Boy Was I Wrong


I was looking back through some old tech stories last night when I came across one on cellphone tracking. Maybe you remember the story?

A few years ago, an iPhone user found his phone was compiling a list of cell towers he’d pinged and when. He even plotted his iPhone derived itinerary on a map (above).

It’s obvious, your cell carrier has to know where you are to deliver calls. What was surprising was the ‘dossier’ being kept. A lot of people were upset.

Here’s where I was wrong. I said cell companies could do that tracking, but not the government. After all, there’s the 4th Amendment.

Now we have Edward Snowden’s revelations. I feel like a sap. My script was very naive.

I’d rather not be enough of a cynic to see conspiracy everywhere. I’d rather not be so jaded I can’t believe denials from those in the know. I was played. We were all played.

It’s tough not to be jaded and cynical now.

5 thoughts on “Boy Was I Wrong”

  1. I was just on a news site that proclaimed that (HORRORS!) the government had kept track of Viet Nam protestors, and MLK and Muhammad Ali. I got on to the comments board and asked if this was really news since it had all come out in the ’70s.
    The government, for all its inefficiency and faults, is typically way ahead of the commercial world in technology. There’s very little I’d be surprised at their doing. But that doesn’t mean I’m particularly jaded or cynical either. Rather I tend to think of myself as a realist.

  2. I recall the story you told on the news about iPhones. It doesn’t surprise me in the least what the government is doing. In some respects I think it is a good idea, especially you could be living next door to a terrorist. After 9/11, things had to change or we could suffer from another 9/11 attack.

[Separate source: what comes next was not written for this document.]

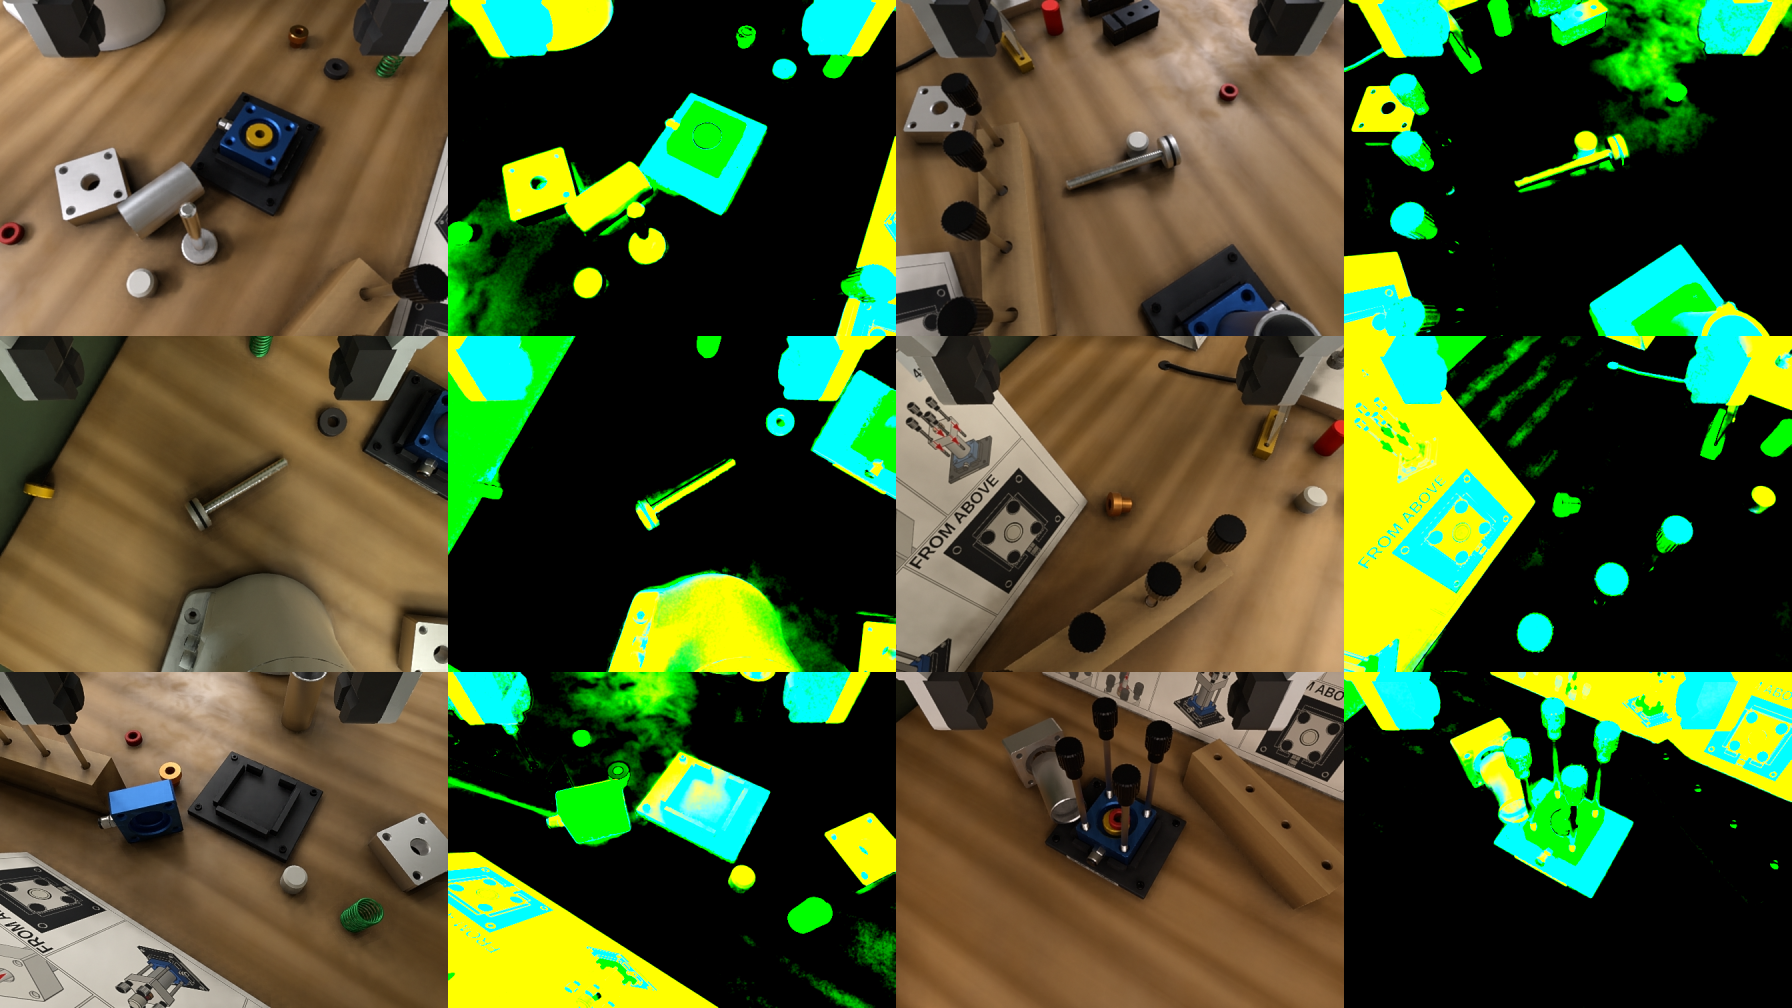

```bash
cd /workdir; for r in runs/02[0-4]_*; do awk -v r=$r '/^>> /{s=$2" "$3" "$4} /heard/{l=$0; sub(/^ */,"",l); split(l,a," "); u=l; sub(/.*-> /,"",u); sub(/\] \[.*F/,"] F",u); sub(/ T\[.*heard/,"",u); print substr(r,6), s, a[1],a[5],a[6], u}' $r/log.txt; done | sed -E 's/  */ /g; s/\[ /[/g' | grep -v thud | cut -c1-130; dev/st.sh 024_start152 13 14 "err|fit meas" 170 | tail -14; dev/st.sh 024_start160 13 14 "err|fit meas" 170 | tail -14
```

  3. Younger generations think they’re preserving, or even gaining, freedoms….but I see just the opposite. Privacy is now just a myth. The government knows who we communicate with, what we buy, what books we read, what we watch on TV and the computer, and precisely when we do it all. Our health records aren’t sacred, our GPS guides us with government-owned equipment, and they seem to have free reign to search whomever and wherever in the name of “homeland security”.
    I know our lives had to change after 9-11, and I know some extra precautions have to be taken, but I think we may be going too far.